Вот вам и загадка человеческой природы. Там праздновали и ненавидели. Здесь любим и не празднуем.
Неужели все-таки свои пороки дороже чужих добродетелей? И не вытравить из сердца память об уродливом дитяти, к рождению которого и мы приложили руку.
4 июля — день рождения самой счастливой революции в мире. 7 ноября — самой несчастной. И мы, переехав, так и не научились по-настоящему радоваться знаменательному событию.
Мы не взрываем петарды, не маршируем торжественными колоннами, не подтягиваем «Янки дудл». День ненашей независимости. Поистине, странности любви…
О НЕБОСКРЕБАХ И УТЮГАХ
Выставка «Машинный век: 1918 — 1941» расположилась в Бруклинском музее, что само по себе связано с саркастическими параллелями.
Здание Бруклинского музея закончили строить в 1925 году, как раз к тому времени, когда «машинный век» был в зените. Однако в пышном псевдоклассическом сооружении, с его обязательным набором дорических колонн и латинскими именами мудрецов древности, выбитыми на фронтоне, нет даже признаков эстетического переворота, которому посвящена выставка,
В 1925 году, да еще в провинциальном Бруклине, считалось, что искусству нужен храм, и ничего лучше, чем древнегреческий храм, отцы города не могли себе представить.
Конфликт между формой и содержанием (содержимым) становится очевидным, стоит только переступить порог музея. Устроители выставки позаботились о том, чтобы посетитель из сонного Бруклина сразу попадал в атмосферу бешеных достижений технической цивилизации. Его встречает настоящий самолет, настоящий автомобиль и фотопанно с изображением небоскребов и хайвеев.
Впрочем, выставка «Машинный век» отнюдь не так наивна, чтобы предложить публике развлекаться сравнением сегодняшних автомобилей с теми, что выпущены 50 лет назад. Идея в другом: наглядно представить техническую революцию как событие, изменившее сознание современного человека, его образ жизни, представления о прекрасном. И, в частности, объяснить, почему портики и архитравы Бруклинского музея больше не подходят для храма искусств.
Кураторы выставки тщательно выбрали место и время для своей экспозиции. Между двумя мировыми войнами человечество пережило эйфорию технического прогресса. Тогда всем казалось, что утопию куют громадные заводы и мощные электростанции. Что пришел новый бог — машина — и все, кто готов поклоняться ему, внидут в рай первыми.
Не менее точно выбрано и место — Америка. Именно здесь, в стране, не отягощенной старой культурой, машинопоклонники могли разгуляться вволю. В Европе новое должно было бороться со старым — каждый мог сравнить небоскреб с готическим собором. В Америке старого не было вовсе. Когда знаменитый французский художник и хулиган Марсель Дюшан приехал в 1915 году в Штаты, он сказал, что единственные произведения искусства, которые он нашел в Новом Свете, были водопровод и мосты. Эстетика машинного века, как все в Америке, кроме кока-колы, пришла сюда из Европы — ее привезли итальянские футуристы, французские кубисты, русские конструктивисты, немецкие функционалисты. Но только в эмиграции все эти пестрые течения нашли тучную почву, чтобы прорастить тот стиль жизни, который теперь во всем мире называется «американским».

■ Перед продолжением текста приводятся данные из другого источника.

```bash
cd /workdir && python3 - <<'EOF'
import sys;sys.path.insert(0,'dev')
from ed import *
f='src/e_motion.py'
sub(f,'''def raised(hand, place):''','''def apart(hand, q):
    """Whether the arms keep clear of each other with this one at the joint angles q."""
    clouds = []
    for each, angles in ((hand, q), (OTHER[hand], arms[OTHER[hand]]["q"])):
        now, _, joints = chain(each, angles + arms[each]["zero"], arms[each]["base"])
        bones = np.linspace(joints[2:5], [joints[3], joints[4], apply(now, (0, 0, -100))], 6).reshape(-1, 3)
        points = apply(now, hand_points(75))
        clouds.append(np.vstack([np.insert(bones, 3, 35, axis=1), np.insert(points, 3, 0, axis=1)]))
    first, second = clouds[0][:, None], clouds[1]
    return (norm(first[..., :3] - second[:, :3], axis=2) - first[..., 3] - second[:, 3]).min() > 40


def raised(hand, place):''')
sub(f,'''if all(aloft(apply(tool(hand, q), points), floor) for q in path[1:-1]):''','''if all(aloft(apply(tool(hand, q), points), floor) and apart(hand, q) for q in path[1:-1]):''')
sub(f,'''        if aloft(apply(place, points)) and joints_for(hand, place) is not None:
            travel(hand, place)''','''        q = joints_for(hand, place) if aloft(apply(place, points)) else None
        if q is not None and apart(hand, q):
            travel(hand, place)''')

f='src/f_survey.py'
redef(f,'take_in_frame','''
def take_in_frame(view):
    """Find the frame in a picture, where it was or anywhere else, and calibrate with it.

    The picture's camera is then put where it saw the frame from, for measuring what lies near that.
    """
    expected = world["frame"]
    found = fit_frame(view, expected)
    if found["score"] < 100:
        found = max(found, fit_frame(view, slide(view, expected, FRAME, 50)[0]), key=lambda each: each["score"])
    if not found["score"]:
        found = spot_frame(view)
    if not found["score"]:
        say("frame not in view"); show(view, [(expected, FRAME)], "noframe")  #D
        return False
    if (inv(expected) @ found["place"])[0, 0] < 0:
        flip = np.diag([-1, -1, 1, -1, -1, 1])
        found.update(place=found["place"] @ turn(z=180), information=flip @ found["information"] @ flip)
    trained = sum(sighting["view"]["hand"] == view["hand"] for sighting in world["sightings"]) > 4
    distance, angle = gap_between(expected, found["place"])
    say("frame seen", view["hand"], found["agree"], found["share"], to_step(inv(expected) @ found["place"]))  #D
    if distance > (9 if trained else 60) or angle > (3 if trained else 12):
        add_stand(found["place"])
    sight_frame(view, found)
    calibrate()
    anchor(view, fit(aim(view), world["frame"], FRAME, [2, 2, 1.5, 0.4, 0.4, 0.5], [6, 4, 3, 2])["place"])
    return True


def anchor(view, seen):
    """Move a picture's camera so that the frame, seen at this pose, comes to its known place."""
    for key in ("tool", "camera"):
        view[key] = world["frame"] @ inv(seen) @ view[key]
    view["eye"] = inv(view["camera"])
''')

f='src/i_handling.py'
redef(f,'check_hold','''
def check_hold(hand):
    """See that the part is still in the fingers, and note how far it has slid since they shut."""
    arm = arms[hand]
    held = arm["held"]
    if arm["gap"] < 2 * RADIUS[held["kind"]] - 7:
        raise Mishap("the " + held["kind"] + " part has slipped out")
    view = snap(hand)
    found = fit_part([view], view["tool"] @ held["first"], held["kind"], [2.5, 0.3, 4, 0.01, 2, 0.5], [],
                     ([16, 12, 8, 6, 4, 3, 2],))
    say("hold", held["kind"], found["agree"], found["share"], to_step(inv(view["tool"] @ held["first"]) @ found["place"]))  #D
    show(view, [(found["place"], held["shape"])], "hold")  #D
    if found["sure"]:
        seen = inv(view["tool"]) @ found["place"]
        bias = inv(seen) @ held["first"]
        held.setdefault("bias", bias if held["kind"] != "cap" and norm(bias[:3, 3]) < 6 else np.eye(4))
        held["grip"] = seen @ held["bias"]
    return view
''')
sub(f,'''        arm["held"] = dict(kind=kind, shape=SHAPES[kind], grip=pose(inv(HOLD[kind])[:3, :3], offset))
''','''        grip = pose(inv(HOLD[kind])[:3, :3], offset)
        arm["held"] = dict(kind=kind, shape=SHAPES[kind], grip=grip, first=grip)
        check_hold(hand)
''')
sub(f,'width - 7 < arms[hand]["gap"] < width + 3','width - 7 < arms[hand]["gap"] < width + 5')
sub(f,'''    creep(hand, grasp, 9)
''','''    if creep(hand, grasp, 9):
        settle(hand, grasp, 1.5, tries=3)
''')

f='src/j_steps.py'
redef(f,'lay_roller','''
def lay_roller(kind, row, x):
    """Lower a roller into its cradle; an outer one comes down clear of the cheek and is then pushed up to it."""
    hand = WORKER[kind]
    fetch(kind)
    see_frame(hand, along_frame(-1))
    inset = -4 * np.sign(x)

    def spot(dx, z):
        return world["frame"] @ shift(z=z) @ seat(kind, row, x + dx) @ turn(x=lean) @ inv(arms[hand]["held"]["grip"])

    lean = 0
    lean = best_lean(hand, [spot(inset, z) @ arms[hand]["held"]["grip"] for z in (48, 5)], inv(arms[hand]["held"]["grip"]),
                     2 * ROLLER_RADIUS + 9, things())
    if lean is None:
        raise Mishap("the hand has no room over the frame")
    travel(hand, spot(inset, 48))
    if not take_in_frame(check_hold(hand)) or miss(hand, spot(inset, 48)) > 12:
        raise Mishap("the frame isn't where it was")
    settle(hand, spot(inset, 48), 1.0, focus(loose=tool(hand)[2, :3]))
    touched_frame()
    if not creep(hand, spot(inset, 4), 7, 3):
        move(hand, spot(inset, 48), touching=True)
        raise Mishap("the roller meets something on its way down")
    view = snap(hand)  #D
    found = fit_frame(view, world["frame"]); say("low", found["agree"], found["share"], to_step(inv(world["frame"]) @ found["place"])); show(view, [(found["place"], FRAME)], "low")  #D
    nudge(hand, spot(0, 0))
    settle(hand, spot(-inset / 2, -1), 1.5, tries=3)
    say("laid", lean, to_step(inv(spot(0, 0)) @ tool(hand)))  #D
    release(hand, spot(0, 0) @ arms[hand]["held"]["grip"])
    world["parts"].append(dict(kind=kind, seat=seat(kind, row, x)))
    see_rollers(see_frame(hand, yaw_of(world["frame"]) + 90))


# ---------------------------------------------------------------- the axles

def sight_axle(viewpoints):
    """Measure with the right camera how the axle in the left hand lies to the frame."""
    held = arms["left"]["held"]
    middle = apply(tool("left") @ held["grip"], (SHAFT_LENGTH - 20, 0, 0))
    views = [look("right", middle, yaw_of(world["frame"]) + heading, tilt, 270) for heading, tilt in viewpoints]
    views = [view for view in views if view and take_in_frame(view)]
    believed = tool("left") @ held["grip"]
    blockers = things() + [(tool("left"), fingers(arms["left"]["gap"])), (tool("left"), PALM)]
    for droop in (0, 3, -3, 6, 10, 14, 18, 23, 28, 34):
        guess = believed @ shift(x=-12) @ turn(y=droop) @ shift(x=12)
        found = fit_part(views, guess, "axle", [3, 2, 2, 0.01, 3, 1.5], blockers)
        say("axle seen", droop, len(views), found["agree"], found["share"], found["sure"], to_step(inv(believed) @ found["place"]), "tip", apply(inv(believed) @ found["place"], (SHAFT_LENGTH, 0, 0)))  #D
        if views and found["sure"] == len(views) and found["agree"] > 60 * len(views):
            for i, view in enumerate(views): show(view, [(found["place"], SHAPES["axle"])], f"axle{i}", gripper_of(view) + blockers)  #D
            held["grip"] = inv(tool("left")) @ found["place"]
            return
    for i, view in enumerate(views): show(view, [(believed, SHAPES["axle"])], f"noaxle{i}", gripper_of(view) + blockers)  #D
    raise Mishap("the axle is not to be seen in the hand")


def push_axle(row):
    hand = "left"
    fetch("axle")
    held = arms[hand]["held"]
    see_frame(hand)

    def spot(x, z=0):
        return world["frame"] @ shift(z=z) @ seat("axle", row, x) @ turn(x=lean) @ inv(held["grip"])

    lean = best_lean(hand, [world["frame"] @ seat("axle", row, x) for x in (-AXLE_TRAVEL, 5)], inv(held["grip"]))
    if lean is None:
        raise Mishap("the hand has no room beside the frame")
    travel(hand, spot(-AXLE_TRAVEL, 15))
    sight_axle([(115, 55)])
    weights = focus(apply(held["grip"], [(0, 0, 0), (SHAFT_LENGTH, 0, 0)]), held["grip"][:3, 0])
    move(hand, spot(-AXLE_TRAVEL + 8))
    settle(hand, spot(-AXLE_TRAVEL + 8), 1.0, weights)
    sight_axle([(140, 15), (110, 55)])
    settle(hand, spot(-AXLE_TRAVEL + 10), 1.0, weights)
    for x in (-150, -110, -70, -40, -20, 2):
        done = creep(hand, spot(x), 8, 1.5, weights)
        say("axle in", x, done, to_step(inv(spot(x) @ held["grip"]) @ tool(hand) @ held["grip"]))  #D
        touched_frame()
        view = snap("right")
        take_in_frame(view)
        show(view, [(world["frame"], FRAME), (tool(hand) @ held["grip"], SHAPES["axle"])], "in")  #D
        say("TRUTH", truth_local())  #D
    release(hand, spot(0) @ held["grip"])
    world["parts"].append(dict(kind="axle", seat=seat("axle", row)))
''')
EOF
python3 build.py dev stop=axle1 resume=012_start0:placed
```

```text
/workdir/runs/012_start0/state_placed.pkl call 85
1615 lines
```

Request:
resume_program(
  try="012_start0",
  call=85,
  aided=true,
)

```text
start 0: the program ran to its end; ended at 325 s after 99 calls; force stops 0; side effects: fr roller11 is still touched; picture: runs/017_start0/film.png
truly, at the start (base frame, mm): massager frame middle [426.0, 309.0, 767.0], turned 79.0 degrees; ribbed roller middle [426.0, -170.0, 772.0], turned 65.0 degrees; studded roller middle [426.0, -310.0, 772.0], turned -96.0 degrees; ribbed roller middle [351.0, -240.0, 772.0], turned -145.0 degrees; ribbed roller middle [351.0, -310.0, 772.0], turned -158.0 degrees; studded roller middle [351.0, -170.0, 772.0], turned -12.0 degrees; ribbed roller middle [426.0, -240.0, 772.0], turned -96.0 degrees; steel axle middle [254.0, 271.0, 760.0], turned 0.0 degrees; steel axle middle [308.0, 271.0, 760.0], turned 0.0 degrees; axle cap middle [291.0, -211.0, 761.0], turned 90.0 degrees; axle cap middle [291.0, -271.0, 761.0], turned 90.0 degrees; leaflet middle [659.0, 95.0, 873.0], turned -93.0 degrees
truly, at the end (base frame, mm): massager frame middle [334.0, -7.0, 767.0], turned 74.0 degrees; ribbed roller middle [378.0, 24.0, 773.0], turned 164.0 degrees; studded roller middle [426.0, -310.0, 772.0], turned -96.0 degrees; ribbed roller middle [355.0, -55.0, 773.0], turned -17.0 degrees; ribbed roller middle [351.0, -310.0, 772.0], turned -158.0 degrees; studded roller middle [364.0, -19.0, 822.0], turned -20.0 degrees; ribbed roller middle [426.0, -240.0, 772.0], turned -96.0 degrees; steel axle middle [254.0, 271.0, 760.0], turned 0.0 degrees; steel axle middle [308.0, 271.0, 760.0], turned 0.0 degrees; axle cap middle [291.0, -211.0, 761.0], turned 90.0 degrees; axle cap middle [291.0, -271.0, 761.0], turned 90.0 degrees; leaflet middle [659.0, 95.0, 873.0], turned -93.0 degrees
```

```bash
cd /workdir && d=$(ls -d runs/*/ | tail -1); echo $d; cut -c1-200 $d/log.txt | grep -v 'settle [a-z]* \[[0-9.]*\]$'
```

В такой выставке, пожалуй, прежде всего должно поражать смещение эстетических сфер. В самом деле, где же тут собственно искусство? На стендах выставлены чашки и кастрюли, утюги и радиоприемники, столы и стулья. Если где и висит картина, то изображает она какую-нибудь плотину или рельсы. При этом выставка настаивает, что экспонаты эти не второстепенный антураж эпохи, а ее суть, что это и есть то самое искусство, которое адекватно выразило нашу эпоху, сформировало современного человека — нас с вами.
И это, конечно, правильно. XX век вступил в новый мир, которому никак не подходят старомодные вкусы. Сколько ни было попыток оживить прошлое, все они кончались провалом. Мы знаем, в какой тупик завело советское искусство следование допотопным образцам. Картины Лактионова, копирующие живопись болонской школы, купеческая роскошь киевского Крещатика, многометровые каменные «люди в штанах» на площадях — все это попытка игнорировать прогресс, попытка не заметить современности. Нравится нам или нет, но в наши дни бессмысленно строить второй Акрополь — получится не шедевр, а пошлость.
Однако это очевидное заключение совсем не казалось таким бесспорным в начале машинного века. Первые пророки его — художники и теоретики — должны были осознать, что современный человек обречен жить среди неживой природы. Что из того, если он построил ее своими руками? Раз появившись, она живет сама по себе, своей непонятной жизнью.